2 Includes shares registered as custodian or trustee for minors, shares held in
  trust or shares otherwise beneficially owned.
 
3 Includes 45,239 shares (0.15%) in which Mr. Bockius has sole voting power and
  shared investment power. Mr. Bockius disclaims any beneficial ownership of
  these shares.
 
4 Includes 3,759 shares (0.01%) in which Mr. Gant disclaims any beneficial
  ownership.
 
5 Includes 60,691 shares (0.20%) in which Mr. Timken has shared voting power and
  shared investment power. Mr.
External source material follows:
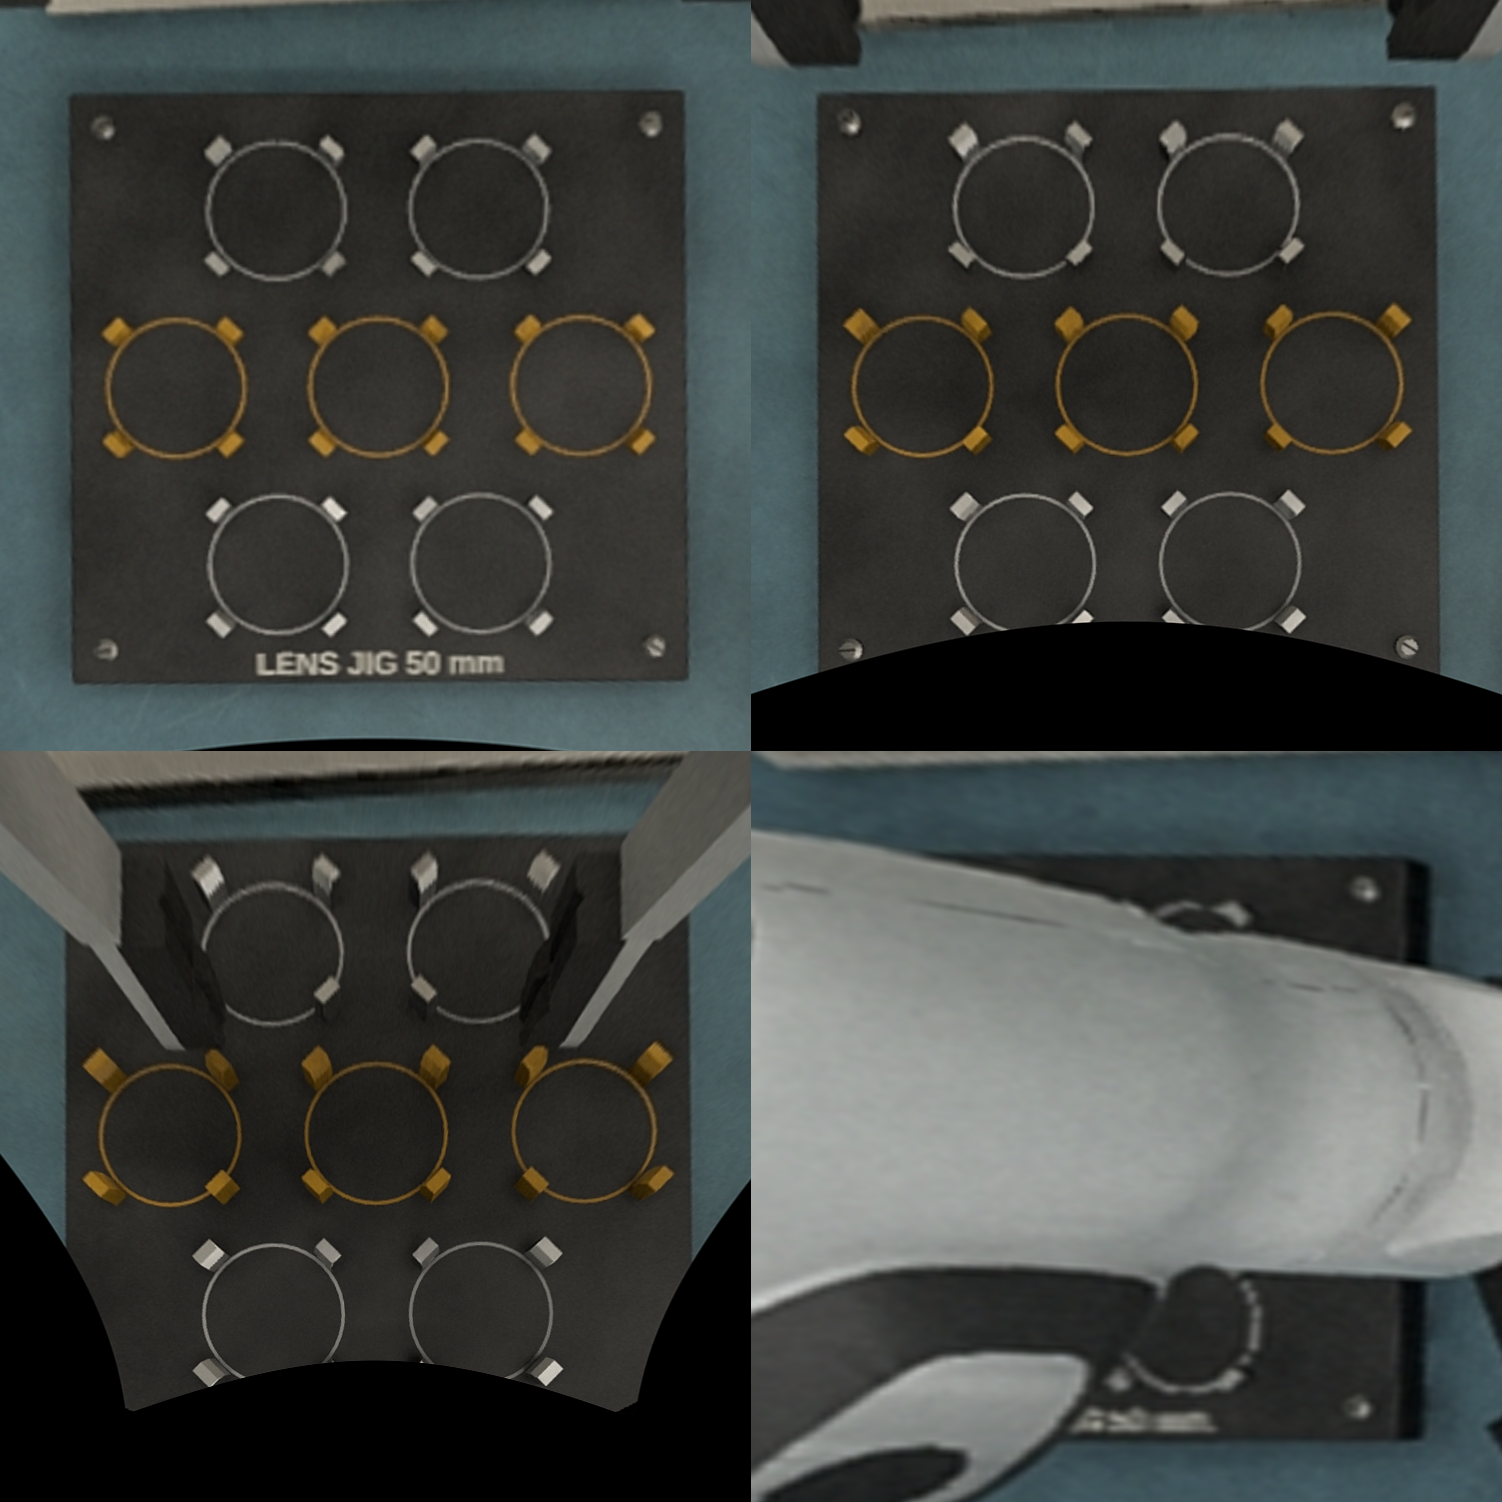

Timken disclaims any beneficial ownership of
  these shares as well as 1,825 shares owned by his wife.
 
6 Includes shares held in his or her name under the 401(k) Savings Plan over
  which he or she has voting power, and/or shares held in the Dividend
  Reinvestment Plan.
 
                     SECTION 16(A) REPORTING DELINQUENCIES
 
     To the Corporation's knowledge, based solely on review of the copies of
such reports furnished to the Corporation and written representations that no
other reports were required, during the year ended December 31, 1994 all Section
16(a) filing requirements for directors and officers were complied with except
that one report covering one transaction was filed late by William T. Blair, an
executive officer.
 
                      DIRECTOR COMMITTEES AND COMPENSATION
 
     The members of the Audit Committee are Louis V. Bockius III, Daniel T.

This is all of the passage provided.